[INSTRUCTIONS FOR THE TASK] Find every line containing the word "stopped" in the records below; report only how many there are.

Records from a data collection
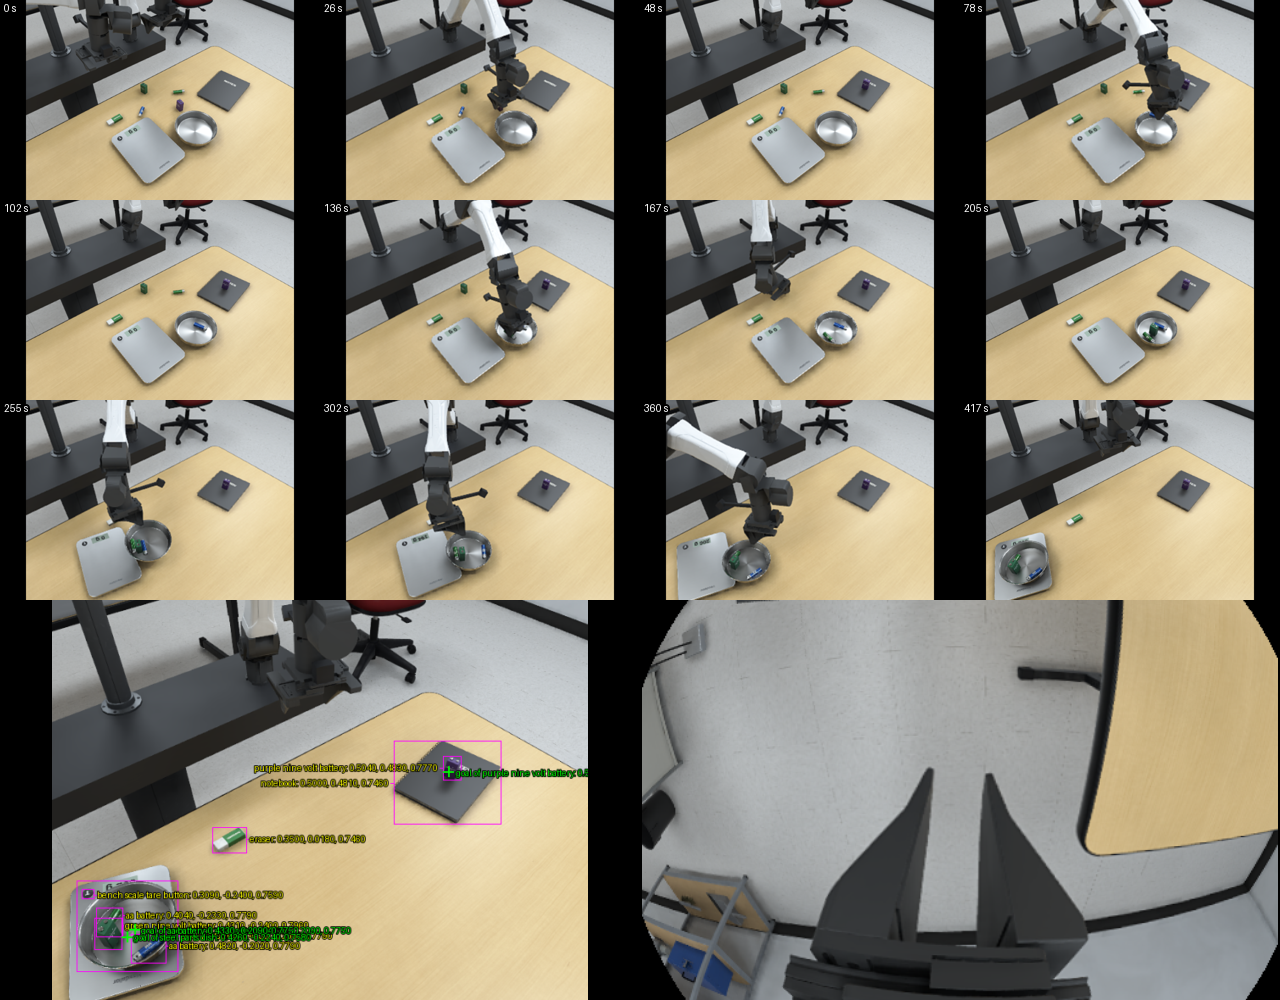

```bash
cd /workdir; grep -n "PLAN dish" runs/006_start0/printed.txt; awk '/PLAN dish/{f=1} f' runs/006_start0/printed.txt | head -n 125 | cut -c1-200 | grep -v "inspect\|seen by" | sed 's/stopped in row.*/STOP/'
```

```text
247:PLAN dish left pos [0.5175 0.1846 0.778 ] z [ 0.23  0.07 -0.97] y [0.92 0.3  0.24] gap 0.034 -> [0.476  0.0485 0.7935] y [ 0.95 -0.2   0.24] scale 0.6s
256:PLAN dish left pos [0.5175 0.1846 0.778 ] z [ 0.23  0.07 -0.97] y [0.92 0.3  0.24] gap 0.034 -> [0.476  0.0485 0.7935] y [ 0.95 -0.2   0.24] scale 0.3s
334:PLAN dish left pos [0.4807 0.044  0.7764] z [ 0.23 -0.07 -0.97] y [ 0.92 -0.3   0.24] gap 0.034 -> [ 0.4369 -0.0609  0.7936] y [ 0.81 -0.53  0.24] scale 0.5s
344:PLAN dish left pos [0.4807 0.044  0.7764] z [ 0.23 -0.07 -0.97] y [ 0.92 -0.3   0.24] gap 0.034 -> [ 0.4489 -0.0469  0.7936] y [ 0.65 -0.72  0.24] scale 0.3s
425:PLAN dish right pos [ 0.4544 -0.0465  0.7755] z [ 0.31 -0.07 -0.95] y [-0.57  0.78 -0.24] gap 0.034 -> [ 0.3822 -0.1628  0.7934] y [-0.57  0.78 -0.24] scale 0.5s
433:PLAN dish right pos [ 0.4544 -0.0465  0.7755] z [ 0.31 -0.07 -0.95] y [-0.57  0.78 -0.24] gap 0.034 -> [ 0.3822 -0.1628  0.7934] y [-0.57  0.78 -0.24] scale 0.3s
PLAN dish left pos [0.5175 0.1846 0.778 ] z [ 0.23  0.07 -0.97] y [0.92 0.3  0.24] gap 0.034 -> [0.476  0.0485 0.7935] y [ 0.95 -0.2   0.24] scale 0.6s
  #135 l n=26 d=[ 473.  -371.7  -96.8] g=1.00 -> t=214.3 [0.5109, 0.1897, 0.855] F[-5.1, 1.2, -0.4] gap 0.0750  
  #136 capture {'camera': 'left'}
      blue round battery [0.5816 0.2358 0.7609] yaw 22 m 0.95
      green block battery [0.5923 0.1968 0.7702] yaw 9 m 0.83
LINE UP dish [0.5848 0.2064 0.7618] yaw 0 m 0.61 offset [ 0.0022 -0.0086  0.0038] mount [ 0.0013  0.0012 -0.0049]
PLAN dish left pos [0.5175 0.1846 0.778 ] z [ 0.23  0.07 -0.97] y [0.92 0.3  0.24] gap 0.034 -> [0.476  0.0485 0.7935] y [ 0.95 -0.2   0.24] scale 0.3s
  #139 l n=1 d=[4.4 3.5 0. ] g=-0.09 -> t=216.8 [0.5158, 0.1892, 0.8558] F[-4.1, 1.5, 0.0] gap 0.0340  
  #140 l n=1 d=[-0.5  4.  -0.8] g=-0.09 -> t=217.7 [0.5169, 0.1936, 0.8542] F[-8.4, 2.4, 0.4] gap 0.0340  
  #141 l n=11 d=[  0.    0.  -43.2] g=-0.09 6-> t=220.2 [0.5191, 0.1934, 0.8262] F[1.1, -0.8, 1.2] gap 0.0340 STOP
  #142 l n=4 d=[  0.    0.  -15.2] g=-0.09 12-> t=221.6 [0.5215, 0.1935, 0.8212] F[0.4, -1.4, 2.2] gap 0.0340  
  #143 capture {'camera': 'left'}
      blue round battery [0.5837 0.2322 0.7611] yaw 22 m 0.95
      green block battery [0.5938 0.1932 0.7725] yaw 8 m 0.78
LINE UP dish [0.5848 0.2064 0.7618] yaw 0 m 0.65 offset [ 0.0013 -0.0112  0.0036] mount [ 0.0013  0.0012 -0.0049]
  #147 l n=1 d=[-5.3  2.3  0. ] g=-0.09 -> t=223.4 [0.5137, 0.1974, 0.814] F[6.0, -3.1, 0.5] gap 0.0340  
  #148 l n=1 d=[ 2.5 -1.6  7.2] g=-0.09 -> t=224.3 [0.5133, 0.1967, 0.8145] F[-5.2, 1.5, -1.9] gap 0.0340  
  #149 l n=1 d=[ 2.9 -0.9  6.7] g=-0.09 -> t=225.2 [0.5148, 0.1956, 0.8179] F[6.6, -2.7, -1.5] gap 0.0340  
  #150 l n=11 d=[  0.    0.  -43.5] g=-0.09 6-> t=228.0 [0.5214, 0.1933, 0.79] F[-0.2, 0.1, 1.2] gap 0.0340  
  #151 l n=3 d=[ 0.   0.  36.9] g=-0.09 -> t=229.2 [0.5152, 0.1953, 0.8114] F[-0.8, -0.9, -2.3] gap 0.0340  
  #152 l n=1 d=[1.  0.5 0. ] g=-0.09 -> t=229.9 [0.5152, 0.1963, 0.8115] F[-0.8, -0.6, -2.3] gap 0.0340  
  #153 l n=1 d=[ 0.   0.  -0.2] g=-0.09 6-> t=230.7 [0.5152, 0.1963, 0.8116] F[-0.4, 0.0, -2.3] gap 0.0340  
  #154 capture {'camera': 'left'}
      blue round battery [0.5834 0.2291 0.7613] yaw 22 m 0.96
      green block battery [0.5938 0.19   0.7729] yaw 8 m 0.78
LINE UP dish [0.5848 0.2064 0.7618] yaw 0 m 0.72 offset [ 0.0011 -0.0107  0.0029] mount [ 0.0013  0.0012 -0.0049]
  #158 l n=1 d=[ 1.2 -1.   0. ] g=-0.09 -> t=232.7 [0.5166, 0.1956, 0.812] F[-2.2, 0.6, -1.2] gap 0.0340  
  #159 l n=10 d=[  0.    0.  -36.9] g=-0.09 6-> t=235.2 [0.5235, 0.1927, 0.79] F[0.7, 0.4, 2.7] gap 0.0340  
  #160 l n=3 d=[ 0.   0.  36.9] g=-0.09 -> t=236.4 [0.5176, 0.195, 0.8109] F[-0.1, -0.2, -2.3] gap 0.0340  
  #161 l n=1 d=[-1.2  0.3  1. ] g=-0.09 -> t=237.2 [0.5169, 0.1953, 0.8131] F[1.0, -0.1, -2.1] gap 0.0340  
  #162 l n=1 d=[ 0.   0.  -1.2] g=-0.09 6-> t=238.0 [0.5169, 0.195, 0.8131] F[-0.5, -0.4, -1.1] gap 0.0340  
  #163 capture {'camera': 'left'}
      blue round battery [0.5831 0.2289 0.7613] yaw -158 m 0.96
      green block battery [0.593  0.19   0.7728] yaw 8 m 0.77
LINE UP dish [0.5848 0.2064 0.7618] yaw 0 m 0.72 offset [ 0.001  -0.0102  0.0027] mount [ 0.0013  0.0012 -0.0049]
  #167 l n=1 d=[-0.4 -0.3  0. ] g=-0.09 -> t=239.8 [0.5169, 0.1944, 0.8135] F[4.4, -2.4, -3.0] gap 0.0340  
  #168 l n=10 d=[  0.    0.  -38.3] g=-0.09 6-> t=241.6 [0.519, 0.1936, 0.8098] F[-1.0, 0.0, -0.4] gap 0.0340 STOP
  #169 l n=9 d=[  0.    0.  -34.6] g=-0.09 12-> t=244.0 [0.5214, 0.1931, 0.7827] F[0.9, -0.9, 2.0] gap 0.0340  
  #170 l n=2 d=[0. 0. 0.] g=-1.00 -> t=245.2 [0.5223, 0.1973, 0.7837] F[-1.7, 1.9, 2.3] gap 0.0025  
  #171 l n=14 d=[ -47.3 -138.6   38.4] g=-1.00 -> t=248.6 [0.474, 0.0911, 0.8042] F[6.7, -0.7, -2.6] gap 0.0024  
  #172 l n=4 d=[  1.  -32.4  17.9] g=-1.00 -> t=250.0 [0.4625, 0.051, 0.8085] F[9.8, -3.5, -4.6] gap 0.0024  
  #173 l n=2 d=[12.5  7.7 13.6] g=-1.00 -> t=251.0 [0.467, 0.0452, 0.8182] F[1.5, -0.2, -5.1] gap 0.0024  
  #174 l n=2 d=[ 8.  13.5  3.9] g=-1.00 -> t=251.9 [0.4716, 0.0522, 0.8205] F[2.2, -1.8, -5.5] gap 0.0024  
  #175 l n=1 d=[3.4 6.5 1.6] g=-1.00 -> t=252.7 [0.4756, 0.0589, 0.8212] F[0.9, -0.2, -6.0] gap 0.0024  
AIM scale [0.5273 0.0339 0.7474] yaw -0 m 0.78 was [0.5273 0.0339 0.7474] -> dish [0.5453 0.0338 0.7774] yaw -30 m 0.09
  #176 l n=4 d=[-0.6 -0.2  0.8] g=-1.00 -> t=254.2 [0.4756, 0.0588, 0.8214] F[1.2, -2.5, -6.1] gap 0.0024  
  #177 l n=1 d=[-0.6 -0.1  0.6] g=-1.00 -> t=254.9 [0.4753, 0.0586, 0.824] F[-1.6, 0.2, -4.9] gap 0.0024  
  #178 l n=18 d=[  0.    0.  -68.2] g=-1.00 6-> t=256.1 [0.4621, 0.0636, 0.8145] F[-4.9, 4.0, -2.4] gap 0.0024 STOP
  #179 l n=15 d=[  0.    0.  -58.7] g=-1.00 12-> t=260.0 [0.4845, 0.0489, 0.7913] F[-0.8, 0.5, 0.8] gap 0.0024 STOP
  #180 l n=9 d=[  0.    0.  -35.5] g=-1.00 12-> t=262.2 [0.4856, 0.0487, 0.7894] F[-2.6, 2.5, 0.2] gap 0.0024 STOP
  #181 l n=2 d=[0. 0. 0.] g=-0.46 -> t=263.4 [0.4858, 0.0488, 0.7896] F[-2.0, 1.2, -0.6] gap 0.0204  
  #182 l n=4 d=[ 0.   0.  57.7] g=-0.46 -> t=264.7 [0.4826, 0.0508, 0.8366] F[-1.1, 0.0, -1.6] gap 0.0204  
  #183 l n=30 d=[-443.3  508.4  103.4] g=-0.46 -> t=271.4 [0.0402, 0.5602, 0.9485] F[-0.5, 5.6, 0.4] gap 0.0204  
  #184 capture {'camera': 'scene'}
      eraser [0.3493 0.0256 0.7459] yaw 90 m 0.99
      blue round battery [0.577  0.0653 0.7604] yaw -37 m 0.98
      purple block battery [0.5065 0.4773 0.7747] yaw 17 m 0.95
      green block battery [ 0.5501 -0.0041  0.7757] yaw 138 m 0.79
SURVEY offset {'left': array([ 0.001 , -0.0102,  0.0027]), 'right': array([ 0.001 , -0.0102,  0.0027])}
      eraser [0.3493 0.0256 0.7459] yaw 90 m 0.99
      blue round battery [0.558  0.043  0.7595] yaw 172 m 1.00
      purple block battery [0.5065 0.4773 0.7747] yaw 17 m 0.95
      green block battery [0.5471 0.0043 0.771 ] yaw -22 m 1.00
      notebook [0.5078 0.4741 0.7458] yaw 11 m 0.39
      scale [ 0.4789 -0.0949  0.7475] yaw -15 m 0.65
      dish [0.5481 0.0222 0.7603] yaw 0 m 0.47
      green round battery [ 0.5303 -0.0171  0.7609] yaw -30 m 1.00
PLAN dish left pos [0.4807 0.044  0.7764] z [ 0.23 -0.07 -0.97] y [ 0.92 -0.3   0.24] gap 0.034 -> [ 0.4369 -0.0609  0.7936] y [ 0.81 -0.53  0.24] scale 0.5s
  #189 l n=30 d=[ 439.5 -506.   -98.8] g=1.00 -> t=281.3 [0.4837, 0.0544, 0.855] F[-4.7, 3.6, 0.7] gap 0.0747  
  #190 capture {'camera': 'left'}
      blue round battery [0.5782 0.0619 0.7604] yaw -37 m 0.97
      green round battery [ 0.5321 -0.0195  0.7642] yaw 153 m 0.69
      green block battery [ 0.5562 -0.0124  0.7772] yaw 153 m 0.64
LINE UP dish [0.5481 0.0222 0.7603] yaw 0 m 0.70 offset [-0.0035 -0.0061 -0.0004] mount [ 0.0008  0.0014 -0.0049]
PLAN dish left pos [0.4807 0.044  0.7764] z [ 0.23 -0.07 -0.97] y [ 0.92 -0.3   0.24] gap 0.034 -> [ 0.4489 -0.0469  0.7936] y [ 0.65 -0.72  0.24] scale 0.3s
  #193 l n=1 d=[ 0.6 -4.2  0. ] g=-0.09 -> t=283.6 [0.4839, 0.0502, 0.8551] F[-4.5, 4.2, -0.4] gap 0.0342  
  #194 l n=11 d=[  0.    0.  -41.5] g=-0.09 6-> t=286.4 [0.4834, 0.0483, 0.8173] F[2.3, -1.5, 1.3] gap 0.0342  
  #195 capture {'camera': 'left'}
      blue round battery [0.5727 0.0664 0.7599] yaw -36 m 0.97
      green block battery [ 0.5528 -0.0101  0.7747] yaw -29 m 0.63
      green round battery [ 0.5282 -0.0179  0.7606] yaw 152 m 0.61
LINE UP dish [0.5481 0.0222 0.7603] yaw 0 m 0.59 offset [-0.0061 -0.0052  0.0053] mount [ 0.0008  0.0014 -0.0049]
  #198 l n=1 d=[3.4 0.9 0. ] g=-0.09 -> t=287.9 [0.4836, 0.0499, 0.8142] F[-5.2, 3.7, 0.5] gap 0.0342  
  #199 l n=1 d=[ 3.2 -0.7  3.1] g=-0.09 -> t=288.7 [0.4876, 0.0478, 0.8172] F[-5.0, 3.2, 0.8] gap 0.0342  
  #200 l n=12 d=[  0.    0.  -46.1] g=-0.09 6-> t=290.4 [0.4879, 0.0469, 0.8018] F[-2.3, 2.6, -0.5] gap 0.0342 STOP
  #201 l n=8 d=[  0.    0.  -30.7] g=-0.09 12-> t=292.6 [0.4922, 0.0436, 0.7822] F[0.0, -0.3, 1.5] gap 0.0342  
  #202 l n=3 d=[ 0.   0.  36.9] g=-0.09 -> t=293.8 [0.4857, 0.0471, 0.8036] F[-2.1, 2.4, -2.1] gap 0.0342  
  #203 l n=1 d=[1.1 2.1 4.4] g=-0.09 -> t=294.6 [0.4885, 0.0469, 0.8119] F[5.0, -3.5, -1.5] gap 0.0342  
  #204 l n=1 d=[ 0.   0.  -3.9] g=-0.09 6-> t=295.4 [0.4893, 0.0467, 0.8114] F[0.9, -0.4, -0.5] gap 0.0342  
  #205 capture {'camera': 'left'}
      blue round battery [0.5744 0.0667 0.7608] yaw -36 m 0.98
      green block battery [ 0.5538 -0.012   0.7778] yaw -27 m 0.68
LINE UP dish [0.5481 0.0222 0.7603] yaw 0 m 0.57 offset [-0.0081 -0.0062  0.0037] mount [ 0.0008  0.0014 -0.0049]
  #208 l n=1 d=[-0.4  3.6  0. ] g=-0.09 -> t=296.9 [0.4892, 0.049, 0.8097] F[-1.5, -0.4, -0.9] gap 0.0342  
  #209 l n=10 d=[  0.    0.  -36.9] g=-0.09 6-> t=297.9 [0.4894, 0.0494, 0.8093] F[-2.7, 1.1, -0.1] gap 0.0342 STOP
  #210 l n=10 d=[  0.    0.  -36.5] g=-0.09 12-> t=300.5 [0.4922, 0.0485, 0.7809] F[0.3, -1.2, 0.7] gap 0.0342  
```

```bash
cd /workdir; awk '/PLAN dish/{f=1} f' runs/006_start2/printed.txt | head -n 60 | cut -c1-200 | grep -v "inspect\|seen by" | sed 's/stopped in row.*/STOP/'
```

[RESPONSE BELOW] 2